Kedua adalah kontrol sosial, yang bisa dilakukan melalui dua cara. Cara yang pertama adalah kita memberi sanksi sosial pada pimpinan yang tidak menepati janjinya.
Di banyak negara maju, sanksi sosial itu sangat berat. Sehingga banyak pemimpin itu mundur karena lebih takut sanksi sosial dari pada sanksi politik.
Counter Culture
Kontrol sosial yang kedua, kita tidak perlu memberi sanksi tetapi kita memberi model dan keteladanan kita sebagai pribadi dan institusi, itu kita sebagai contoh.
"Menjadi pribadi yang amanah, menepati janji, dan senantiasa menjadi organisasi yang membangun trust, kepercayaan dengan prinsip-prinsip clean government dan good government," jelasnya.
Keteladanan ini dalam konteks tertentu itu bisa menjadi counter culture, bagian dari counter budaya, yang memang dalam hal tertentu berani melawan arus atau tidak ikut arus. Kalau arusnya tidak kuat kita lawan. Ini memang berat.
"Paling enak memang ikut arus, ngintir seperti Bengawan Solo itu, mengalir sampai jauh akhirnya ke laut. Pas mengalir enak, pas kecebur kaget, jebule segara (tiba-tiba sudah sampai laut)," imbuhnya.

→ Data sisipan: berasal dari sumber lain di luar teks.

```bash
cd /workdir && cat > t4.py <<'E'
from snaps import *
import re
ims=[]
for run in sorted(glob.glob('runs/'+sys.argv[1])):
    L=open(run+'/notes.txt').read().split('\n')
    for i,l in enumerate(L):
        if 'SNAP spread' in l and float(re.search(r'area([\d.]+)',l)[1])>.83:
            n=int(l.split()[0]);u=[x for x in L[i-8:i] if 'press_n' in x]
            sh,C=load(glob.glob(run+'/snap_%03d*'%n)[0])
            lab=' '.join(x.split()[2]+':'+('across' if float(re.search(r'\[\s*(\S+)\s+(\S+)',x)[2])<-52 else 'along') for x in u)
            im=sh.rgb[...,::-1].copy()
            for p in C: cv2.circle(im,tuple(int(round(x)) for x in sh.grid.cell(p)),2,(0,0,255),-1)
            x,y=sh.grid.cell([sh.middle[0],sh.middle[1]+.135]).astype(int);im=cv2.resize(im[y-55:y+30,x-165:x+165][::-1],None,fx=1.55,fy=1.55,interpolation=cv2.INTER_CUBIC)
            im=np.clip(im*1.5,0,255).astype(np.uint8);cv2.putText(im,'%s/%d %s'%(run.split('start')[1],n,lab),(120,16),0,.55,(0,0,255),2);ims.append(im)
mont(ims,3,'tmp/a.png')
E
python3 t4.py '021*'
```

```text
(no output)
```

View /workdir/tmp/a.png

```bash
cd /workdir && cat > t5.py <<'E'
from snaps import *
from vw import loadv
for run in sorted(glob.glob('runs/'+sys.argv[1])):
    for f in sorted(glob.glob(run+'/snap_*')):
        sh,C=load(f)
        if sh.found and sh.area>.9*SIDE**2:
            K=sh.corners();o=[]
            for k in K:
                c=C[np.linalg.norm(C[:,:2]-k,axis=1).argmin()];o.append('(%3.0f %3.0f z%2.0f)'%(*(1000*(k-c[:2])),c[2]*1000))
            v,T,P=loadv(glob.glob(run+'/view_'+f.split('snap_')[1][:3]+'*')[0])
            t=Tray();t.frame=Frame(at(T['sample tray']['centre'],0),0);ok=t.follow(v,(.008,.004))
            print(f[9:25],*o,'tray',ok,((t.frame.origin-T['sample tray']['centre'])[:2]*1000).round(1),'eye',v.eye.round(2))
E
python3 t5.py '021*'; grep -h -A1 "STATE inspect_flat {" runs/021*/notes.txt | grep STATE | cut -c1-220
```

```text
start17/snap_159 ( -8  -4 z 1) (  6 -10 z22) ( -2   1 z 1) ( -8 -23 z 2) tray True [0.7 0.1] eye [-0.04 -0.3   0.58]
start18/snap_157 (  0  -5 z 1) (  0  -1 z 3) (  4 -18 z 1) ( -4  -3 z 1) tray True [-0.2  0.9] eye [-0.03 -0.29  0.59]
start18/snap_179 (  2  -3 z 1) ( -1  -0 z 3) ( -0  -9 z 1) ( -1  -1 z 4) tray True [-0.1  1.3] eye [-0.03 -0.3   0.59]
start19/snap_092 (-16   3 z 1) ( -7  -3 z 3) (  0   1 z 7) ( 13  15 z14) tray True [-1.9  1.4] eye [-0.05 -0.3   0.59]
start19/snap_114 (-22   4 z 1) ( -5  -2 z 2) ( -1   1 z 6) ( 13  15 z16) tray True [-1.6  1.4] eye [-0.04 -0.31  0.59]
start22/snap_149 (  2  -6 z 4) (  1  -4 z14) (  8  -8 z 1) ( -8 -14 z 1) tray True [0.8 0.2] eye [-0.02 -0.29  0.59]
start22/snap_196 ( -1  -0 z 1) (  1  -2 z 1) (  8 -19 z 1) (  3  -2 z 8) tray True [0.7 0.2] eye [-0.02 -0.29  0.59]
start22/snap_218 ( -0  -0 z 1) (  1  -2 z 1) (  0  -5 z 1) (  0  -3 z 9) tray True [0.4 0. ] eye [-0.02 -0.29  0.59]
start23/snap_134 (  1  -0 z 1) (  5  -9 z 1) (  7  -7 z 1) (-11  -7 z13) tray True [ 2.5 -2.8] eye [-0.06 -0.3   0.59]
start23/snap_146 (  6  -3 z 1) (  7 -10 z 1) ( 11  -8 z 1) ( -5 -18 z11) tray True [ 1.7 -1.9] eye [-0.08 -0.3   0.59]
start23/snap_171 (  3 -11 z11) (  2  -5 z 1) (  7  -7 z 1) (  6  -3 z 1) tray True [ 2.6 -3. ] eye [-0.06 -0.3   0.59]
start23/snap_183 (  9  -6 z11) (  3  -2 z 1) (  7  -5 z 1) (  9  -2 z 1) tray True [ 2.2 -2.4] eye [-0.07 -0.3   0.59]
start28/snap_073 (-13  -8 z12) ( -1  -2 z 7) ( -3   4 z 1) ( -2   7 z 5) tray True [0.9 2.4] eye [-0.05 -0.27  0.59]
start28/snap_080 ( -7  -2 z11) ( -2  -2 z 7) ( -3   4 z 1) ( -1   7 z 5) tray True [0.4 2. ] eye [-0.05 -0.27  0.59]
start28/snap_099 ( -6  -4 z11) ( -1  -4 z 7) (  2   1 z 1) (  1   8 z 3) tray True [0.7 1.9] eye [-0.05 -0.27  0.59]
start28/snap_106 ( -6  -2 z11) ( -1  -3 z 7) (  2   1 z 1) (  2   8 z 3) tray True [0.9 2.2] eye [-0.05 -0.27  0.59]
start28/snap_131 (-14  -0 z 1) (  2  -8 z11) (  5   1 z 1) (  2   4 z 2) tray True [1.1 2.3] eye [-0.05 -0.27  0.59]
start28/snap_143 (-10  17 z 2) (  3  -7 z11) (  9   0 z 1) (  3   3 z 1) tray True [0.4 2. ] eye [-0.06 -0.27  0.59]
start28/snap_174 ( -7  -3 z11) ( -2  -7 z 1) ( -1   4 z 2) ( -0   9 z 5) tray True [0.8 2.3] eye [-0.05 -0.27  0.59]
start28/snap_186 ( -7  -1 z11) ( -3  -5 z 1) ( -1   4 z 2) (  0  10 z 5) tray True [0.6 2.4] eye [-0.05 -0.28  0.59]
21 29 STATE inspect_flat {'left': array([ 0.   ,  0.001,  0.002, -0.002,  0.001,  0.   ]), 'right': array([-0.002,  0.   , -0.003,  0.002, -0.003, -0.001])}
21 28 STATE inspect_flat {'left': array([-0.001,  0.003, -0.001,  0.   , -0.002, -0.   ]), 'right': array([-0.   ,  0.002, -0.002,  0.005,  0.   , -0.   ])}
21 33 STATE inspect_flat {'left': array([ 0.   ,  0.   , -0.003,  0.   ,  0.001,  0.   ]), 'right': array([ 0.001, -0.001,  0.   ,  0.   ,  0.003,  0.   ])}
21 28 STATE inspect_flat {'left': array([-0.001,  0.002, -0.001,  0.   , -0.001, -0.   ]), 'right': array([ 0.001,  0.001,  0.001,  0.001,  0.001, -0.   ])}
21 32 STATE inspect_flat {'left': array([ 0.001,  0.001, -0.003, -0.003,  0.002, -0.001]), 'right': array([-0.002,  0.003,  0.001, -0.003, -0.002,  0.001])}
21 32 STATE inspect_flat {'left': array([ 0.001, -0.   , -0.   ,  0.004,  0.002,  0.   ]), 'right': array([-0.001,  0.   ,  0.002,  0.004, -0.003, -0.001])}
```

Atau yang kedua, bertahan agar tidak hanyut. Tidak kintir di tengah arus yang begitu kuat. Itu yang dalam hadits nabi disebut seperti memegang bara di genggaman tangan. Beratnya luar biasa.
"Nah atau yang ketiga, melawan arus. Kalau melawan itu memang betul-betul kuat. Nah, kira-kira kalau kita itu melawan, kuat atau tidak. Kalau sudah anggotanya sedikit, miskin-miskin, kok melawan arus. Itu kira-kira bagaimana?" tanya Mu'ti secara retorik.
Dua Pilihan
Maka dari itu pilihan kontrol sosial itu bisa dilakukan dengan dua cara yang paling mungkin untuk dilakukan, pertama adalah bertahan supaya tidak kintir atau tidak ikut arus. "Atau yang kedua, bagaimana kita tetap memberikan counter culture dengan tidak ikut arus," paparnya.